= Joy Junction (charity) =

501(c)(3) Christian-based homeless shelter and church ministry

Joy Junction is a 501(c)(3) Christian-based homeless shelter and church ministry that offers emergency and short-term essentials such as food, clothing, counseling, transportation, and shelter to homeless individuals and families throughout Albuquerque, New Mexico. Joy Junction's motto is "giving the homeless a Hand Up, not a handout, to help them get back on their feet." Joy Junction opened in 1986 and has become the largest homeless shelter in New Mexico.

== Founder ==
Joy Junction was founded by Dr. Jeremy Reynalds, who immigrated from England to the United States in 1978, in 1986. He was born in England and immigrated to the United States in 1978, where he himself was homeless for a time. He died in 2018, but his work continues at Joy Junction.

== Organization and service to the homeless ==
Joy Junction's goal is to provide for the basic physical and spiritual needs of the homeless in Albuquerque. However, some neighborhoods have requested that the shelter's mobile truck not operate in their area. On average, Joy Junction serves as many as 300 people per day, including as many as 60 to 80 children; over 16,000 meals are provided to the homeless in Albuquerque every month, and 200,000 every year. A thrift shop was also added in 2023.

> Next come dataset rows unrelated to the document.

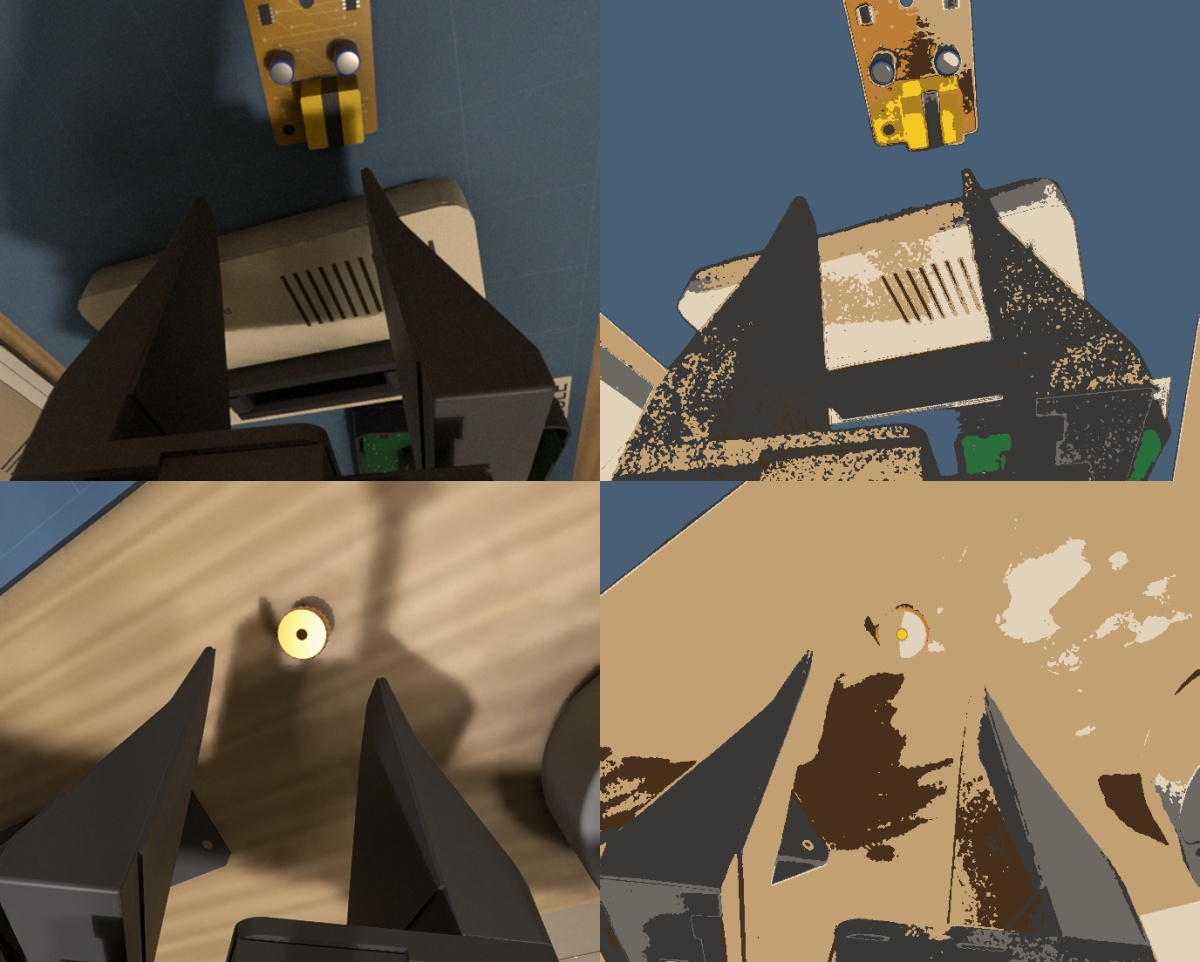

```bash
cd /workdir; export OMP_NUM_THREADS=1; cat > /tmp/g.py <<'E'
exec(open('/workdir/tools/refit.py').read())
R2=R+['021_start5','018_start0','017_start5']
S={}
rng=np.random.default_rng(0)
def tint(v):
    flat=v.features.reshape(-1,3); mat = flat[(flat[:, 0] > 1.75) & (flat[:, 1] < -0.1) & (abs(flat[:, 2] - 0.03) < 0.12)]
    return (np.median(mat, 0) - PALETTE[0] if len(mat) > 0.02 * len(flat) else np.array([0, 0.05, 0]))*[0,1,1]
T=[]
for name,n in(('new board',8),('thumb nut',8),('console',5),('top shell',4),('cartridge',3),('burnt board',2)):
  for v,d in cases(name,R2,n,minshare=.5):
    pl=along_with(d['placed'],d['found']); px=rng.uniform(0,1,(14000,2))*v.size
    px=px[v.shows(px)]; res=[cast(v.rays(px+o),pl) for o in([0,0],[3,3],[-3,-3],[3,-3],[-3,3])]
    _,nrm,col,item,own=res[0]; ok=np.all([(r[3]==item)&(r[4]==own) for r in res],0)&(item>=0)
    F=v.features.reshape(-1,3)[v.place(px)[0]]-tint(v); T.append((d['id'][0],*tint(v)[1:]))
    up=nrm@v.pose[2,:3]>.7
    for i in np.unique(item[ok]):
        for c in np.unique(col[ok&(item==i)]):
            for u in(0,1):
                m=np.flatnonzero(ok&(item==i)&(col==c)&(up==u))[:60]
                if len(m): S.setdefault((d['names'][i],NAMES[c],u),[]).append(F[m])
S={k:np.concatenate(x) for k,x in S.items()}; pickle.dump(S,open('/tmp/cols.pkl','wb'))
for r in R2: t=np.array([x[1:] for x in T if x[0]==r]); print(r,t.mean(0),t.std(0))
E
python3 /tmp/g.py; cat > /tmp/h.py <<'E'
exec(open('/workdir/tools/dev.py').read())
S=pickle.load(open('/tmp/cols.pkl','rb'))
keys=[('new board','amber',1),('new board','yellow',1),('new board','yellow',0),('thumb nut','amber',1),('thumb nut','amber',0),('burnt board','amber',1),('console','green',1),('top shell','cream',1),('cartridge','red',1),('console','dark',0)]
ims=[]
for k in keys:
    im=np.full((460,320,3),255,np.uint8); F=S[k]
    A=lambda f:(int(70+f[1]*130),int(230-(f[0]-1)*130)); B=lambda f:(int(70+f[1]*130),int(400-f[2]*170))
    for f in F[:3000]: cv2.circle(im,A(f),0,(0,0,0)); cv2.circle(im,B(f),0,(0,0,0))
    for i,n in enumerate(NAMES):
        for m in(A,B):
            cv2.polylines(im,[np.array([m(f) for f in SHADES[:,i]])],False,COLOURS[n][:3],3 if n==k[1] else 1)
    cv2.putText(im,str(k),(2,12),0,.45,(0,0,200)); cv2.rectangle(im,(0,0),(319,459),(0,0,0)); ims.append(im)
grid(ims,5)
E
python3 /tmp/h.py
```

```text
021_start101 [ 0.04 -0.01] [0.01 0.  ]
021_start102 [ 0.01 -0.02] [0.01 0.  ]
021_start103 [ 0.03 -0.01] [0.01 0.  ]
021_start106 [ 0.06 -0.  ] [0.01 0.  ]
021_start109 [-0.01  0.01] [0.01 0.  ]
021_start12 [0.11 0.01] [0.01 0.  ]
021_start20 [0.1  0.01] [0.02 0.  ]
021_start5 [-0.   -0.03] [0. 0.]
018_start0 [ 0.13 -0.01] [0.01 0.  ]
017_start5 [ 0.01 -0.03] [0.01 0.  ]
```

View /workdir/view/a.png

During the 2020 COVID-19 pandemic, their shelter accommodated an estimated 300 individuals nightly. They also provided private transportation, as an alternative for public transposition.

== Funding ==
Joy Junction relies on donations from individuals and businesses throughout New Mexico. Because Joy Junction is a non-profit donations-only charitable organization, the ministry receives no federal, state, or local government funding. The program is mainly funded through donations from individuals, businesses, and churches in the local area. Joy Junction also hosts public events to aid with its funding, such as the 2023 Halloween "Trick-or-Treat So Others May Eat" program, which encourages the donation of canned goods.